If you have been looking for what is arcsec -sqrt2, either in degrees or radians, or if you have been wondering about the inverse of sec -sqrt2, then you are right here, too.

In this post you can find the angle arcsecant of -sqrt2, along with identities.
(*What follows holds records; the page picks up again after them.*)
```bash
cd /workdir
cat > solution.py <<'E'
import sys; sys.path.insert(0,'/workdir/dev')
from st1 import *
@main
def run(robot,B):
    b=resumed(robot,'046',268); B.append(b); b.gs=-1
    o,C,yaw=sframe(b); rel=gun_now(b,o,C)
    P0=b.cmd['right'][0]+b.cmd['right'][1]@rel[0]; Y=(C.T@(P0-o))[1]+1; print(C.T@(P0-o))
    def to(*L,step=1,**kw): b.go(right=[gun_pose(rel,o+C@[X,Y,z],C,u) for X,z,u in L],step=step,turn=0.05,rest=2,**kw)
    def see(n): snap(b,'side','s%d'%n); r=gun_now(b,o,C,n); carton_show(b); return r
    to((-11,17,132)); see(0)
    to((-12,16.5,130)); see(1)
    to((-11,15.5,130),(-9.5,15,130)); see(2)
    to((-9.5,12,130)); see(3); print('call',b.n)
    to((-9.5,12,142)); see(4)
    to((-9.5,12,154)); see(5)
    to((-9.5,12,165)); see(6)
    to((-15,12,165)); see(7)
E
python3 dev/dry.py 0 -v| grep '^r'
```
Read on to learn all about the arcsec of -sqrt2, and note that the term -sqrt2 is approximately -1.41421356 as a decimal number.

Arcsec of -sqrt2

If you want to know what is arcsec -sqrt2 in terms of trigonometry, check out the explanations in the last paragraph; ahead in this section is the value of arcsecant(-sqrt2):

arcsec -sqrt2 = 3pi/4 rad = 135°
arcsecant -sqrt2 = 3pi/4 rad = 135 °
arcsecant of -sqrt2 = 3pi/4 radians = 135 degrees

Share on Facebook

The arcsec of -sqrt2 is 3pi/4 radians, and the value in degrees is 135°. To change the result from the unit radian to the unit degree multiply the angle by 180° / $\pi$ and obtain 135°.

Our results above contain fractions of pi for the results in radian, and are exact values otherwise. If you compute arcsec(-sqrt2), and any other angle, using the calculator below, then the value will be rounded to ten decimal places.

To obtain the angle in degrees insert -sqrt2 as decimal in the field labelled “x”. However, if you want to be given the angle of sec -sqrt2 in radians, then you must press the swap units button.

Calculate arcsec x

A Really Cool Arcsecant Calculator and Useful Information! Please ReTweet. Click To TweetApart from the inverse of sec -sqrt2, similar trigonometric calculations include:

The identities of arcsecant -sqrt2 are as follows: arcsec(-sqrt2) =

  • $\frac{\pi}{2}$ – arccsc(-sqrt2) ⇔ 90°- arccsc(-sqrt2)
  • $\pi$ – arcsec(sqrt2) ⇔ 180° – arcsec(sqrt2)
  • arccos($\frac{1}{-\sqrt{2}}$)

The infinite series of arcsec -sqrt2 is: $\frac{\pi}{2} – \sum_{n=0}^{\infty}\frac{\binom{2n}{n}(-\sqrt{2})^{-(2n+1)}}{4^{n}(2n+1)}$.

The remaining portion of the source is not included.